The Strange Case Of Thomas Collier -- By: James M. Renihan

Journal: Journal of the Institute of Reformed Baptist Studies
Volume: JIRBS 03:1 (NA 2016)
Article: The Strange Case Of Thomas Collier
Author: James M. Renihan


The Strange Case Of Thomas Collier

James M. Renihan*

* James M. Renihan, Ph.D., is Dean and Professor of Historical Theology at the Institute of Reformed Baptist Studies, Westminster Seminary California, Escondido, CA. This is a revised version of an article published under the title Thomas Collier’s Descent into Error: Collier, Calvinism and the Second London Confession in Reformed Baptist Theological Review I:1 (January 2004): 67–84.
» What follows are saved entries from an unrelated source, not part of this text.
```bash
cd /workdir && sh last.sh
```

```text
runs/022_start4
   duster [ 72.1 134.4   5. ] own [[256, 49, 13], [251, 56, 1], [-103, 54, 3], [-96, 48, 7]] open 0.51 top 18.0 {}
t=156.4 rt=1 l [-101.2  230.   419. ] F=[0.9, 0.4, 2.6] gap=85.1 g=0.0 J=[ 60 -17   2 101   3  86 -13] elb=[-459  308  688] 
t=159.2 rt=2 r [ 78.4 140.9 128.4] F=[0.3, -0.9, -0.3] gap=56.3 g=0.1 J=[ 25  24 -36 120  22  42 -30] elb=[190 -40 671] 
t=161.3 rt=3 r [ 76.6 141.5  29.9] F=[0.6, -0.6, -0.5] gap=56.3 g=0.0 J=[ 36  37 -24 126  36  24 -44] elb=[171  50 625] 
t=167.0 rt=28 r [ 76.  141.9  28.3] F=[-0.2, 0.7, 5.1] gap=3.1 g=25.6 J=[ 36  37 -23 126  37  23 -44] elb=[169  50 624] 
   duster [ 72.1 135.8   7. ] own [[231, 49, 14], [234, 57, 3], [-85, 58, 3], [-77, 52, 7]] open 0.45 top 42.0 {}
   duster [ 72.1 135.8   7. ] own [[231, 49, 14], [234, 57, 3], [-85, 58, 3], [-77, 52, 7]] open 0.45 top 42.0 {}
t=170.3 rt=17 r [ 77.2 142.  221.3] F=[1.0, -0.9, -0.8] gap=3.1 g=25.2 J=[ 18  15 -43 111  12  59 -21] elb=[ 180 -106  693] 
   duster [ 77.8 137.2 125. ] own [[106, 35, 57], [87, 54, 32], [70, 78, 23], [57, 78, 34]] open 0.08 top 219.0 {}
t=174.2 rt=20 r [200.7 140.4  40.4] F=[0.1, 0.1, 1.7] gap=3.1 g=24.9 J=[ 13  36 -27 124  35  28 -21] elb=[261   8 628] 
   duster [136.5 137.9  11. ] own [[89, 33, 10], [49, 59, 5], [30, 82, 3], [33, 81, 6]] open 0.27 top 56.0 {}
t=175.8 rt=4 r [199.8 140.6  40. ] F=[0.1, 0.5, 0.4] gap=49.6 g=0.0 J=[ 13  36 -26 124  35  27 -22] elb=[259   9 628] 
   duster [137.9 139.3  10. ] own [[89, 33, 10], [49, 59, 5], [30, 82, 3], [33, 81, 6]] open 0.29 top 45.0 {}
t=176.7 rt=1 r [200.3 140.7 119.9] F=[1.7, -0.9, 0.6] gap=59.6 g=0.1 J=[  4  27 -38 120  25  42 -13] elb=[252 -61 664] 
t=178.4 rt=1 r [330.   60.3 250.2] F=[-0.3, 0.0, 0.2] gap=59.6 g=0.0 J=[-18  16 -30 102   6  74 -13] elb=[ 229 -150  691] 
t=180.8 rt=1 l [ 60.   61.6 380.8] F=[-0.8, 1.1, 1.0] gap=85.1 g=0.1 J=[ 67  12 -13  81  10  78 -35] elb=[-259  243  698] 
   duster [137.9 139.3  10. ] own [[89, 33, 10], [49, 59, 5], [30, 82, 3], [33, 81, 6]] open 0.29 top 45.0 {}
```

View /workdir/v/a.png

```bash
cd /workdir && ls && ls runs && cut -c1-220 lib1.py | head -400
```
From the time of their beginnings in the 1640s, the English Particular Baptists were noted for expansion. Looking upon their nation as a country desperately in need of churches proclaiming the truths of the Bible so recently discovered, they rapidly engaged in a program intended to bring such assemblies to birth. In London, John Spilsbury, William Kiffin, and Hanserd Knollys were effective leaders in the extension of Particular Baptist doctrines. In the Midlands, Daniel King, among others, provided leadership both through the Midlands Association and written treatises. Similarly, John Miles led the effort in South Wales. The Abingdon Association, which included such noteworthy men as Benjamin Coxe and John Pendarves, grew so large in just six years (1652–58) that it was necessary to form a second association in adjoining counties.1

Another important and rapidly growing center for Particular Baptist expansion was in the West Country2 of England, where the most influential leader was Thomas Collier. For more than 40 years, Collier labored to plant and strengthen churches in the West Country. He was and is an important figure in the development and growth of the Baptist cause in the southwest of England. Perhaps the most prolific author of the first generation of Particular Baptists (having published more than 40 books and pamphlets), Collier

worked in towns and villages to promote the spread and growth of Baptist principles. His work was so effective that he aroused the attention of the famous Thomas Edwards, who wrote in his work Gangraena (1646) that Collier was “the first that sowed the seeds of Anabaptism . . . in these parts.”3

At the beginning of his ministry, Collier was closely associated with the London Particular Baptists, perhaps even holding membership in William Kiffin’s famous Devonshire Square church.4 Later events would indicate that it is plausible that Kiffin’s congregation actually authorized and sent out Collier for his mission to the West Country.